I’ve felt afraid, and I don’t want my daughter to grow up making the same adjustments that I did – that all women do.

In the past few days, I’ve been contacted by hundreds of women and men, young and old, grandmothers, mothers, sisters, fathers, brothers who live in Clapham and across my constituency of Vauxhall and now no longer feel safe.

Our streets and public spaces should not be places of fear for women. We need to listen to women’s voices, and we must believe what they are telling us.

This includes making sure we listen to all women – including the voices of black women and trans women. Far too often we do not hear the names of black and minority ethnic women in the news or on social media but sadly many of them have been failed by the police and criminal justice system, and so I say the names of Blessing Olusegun, Joy Morgan, Bibba Henry and Nicole Smallman  and many others who have died on our streets. Only then can we start to heal the mistrust and put in place long overdue protections against this unacceptable violence. We must, and we will, Reclaim These Streets.

Madam Deputy Speaker –

This Bill is wide ranging, and it contains a number of important measures that I welcome.

I’d like to pay tribute to my Honourable colleagues for their tireless campaigning on dangerous driving, protecting our emergency service workers, reforming the DBS scheme, and widening the law to prevent adults in ‘positions of trust’ from engaging in sexual relationships with young people under 18. These measures will make us all safer.

But this Bill is also missed opportunity for much needed reforms.
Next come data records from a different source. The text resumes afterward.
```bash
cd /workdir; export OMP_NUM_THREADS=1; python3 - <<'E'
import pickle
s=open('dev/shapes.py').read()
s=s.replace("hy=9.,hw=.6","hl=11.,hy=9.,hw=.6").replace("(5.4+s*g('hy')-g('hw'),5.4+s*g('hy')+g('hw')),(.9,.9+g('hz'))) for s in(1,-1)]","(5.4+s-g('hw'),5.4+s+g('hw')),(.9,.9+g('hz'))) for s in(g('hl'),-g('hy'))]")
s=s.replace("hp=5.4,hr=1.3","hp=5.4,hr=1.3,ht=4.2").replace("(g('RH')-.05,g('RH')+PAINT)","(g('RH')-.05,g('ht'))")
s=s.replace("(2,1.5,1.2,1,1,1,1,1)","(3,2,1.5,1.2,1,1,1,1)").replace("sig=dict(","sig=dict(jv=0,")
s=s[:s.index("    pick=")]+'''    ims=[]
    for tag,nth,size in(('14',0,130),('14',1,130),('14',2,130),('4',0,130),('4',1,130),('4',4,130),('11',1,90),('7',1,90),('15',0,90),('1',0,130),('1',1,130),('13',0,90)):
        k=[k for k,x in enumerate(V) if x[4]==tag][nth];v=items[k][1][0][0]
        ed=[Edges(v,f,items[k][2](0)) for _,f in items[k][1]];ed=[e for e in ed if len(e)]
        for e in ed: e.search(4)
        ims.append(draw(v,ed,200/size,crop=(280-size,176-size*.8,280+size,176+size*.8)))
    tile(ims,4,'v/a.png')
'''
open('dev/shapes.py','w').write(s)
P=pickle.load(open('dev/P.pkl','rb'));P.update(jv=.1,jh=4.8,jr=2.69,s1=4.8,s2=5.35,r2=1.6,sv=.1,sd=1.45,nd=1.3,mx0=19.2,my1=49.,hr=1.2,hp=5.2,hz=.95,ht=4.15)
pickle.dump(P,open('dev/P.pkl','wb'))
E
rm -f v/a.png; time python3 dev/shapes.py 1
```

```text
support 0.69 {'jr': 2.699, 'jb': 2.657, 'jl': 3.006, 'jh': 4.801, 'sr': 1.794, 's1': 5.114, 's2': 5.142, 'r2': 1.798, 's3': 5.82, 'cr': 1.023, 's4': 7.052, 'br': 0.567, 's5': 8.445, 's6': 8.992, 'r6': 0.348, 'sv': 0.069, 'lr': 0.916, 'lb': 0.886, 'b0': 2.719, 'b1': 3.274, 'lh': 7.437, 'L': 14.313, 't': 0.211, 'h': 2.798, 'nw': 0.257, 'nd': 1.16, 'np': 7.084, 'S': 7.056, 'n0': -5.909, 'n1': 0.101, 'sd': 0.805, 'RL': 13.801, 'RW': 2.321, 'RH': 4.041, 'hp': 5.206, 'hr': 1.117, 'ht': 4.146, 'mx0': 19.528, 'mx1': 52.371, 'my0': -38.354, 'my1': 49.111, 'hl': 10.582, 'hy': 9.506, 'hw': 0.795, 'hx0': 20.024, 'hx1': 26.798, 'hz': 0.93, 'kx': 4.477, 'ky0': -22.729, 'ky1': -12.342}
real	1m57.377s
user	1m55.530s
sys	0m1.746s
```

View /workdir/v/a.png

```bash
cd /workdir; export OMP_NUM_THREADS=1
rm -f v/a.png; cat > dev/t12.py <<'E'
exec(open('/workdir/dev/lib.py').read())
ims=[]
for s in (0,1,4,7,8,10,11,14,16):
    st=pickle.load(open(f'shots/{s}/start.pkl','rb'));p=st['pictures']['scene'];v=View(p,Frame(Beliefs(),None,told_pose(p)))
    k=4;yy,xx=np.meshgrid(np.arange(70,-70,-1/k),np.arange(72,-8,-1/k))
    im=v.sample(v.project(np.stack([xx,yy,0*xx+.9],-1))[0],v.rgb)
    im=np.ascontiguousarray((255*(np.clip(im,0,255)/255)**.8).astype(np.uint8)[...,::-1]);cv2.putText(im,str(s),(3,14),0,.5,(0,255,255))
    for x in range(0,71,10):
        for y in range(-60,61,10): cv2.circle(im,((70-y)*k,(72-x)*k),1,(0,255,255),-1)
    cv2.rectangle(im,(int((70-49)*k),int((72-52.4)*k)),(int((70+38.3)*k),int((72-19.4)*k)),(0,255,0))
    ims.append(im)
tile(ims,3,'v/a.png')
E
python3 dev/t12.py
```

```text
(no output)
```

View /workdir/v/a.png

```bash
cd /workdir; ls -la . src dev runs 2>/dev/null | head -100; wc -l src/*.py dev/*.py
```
It doesn’t do nearly enough to address the urgent issue of racial disproportionality in our criminal justice system. And as Co-Chair of the APPG on Knife Crime and Violence Reduction, I’m disappointed that the Government has missed an opportunity to focus on prevention – by ensuring organisations have the long term funding they need to tackle serious violence and build trust with communities that often feel that they are viewed as the perpetrators when many of them are actually victims. This includes the many girls and young women caught up in violence associated with gang violence.

I want to focus my remarks on perhaps the most egregious measures proposed in this Bill – those that seek to control free expression and the right to protest.

My constituency of Vauxhall has a long and proud history of protest. In 1848 the Chartists organised a huge rally from Kennington Park to Parliament. Led by William Cuffay, the black son of a freed slave, they argued for a more democratic system of governance including many of the measures that we now take for granted.

Since then, Kennington Park has been at the epicentre of important movements for social change. In 1926 it was occupied during the General Strike. In 1990 it saw the start a poll tax march. And throughout the 80s and 90s, it was the starting place for Gay Pride. More recently, following the tragic death of George Floyd, thousands of people came to Vauxhall in support of the Black Lives Matter movement.

These were all movements for change. And they succeeded.

This Bill will restrict my constituents’ right to protest. And it will have a chilling effect on free expression. If this Bill passes, they will now think twice about speaking freely in public on the issues they care about most.

That is why I cannot support this Bill, and I would urge my colleagues to join me in opposing this Bill.